David Karl, SCOPE Co-Director, Elected to American Academy of Arts and Sciences
David Karl, co-director of the Simons Collaboration on Ocean Processes and Ecology (SCOPE), was elected to the American Academy of Arts and Sciences (AAAS) on April 22.
The AAAS is among the nation’s most prestigious honorary societies and a leading center for independent policy research. The society aims to advance science, engineering and innovation throughout the world for the benefit of all people.
David Karl is the Victor and Peggy Brandstrom Pavel Chair in Oceanography and director of the Daniel K. Inouye Center for Microbial Oceanography: Research and Education (C-MORE) at the University of Hawai’i at Manoa. His research interests concern oceanic energy and matter transformations ranging from solar energy capture to the major cycles of carbon, nitrogen and sulfur. He has developed and employed novel analytical techniques to study ecological and biogeochemical processes in the sea, with a focus on blue-water oceanography.
Karl has conducted research at sea since 1973, participating in 23 expeditions to Antarctica. In 1988 he co-founded the Hawai’i Ocean Time-series (HOT) program, which has conducted sustained physical, biogeochemical and microbial measurements and experiments at Station ALOHA in the North Pacific Subtropical Gyre for an unprecedented 27 consecutive years. In 2006, he led a team of scientists in establishing a new Science and Technology Center at the University of Hawai’i, supported by the National Science Foundation. As director of C-MORE, Karl conducts collaborative research on marine microorganisms — from genomes to biomes — and aims to prepare the next generation of microbial oceanographers.

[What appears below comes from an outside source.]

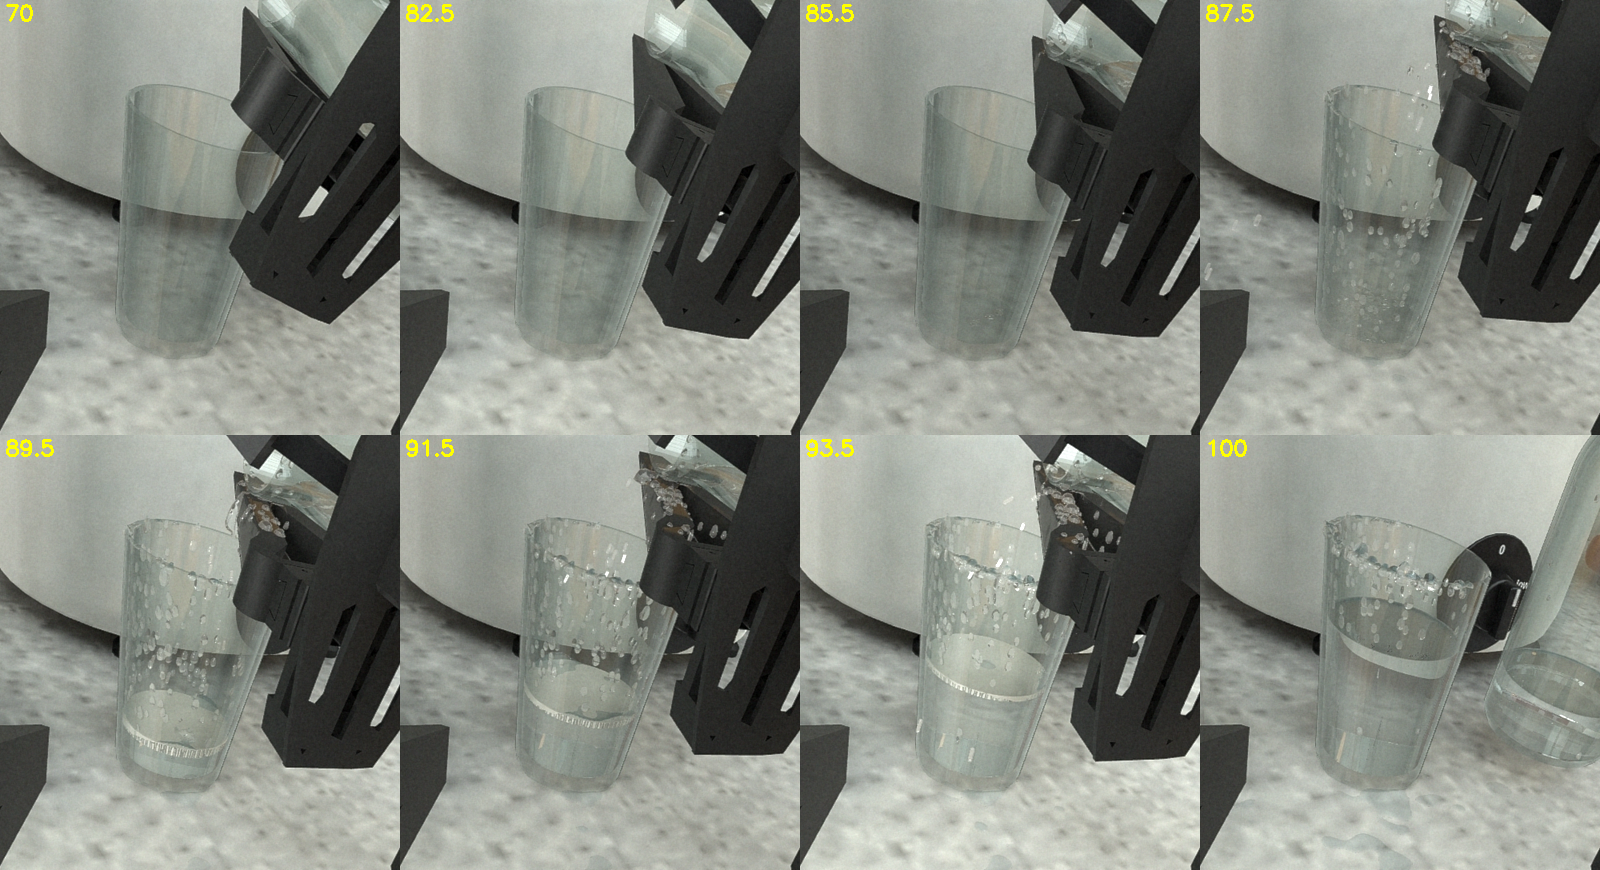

Karl has received several awards and honors, including the 2015 DuPont Award in Applied and Environmental Microbiology, the G. Evelyn Hutchinson Medal from the American Society of Limnology and Oceanography, the Henry Bryant Bigelow Medal from Woods Hole Oceanographic Institution, the Alexander Agassiz Medal from the National Academy of Sciences and an honorary D.Sc. degree from the University of Chicago. He is a fellow of the American Geophysical Union and the American Academy of Microbiology, and a member of the National Academy of Sciences.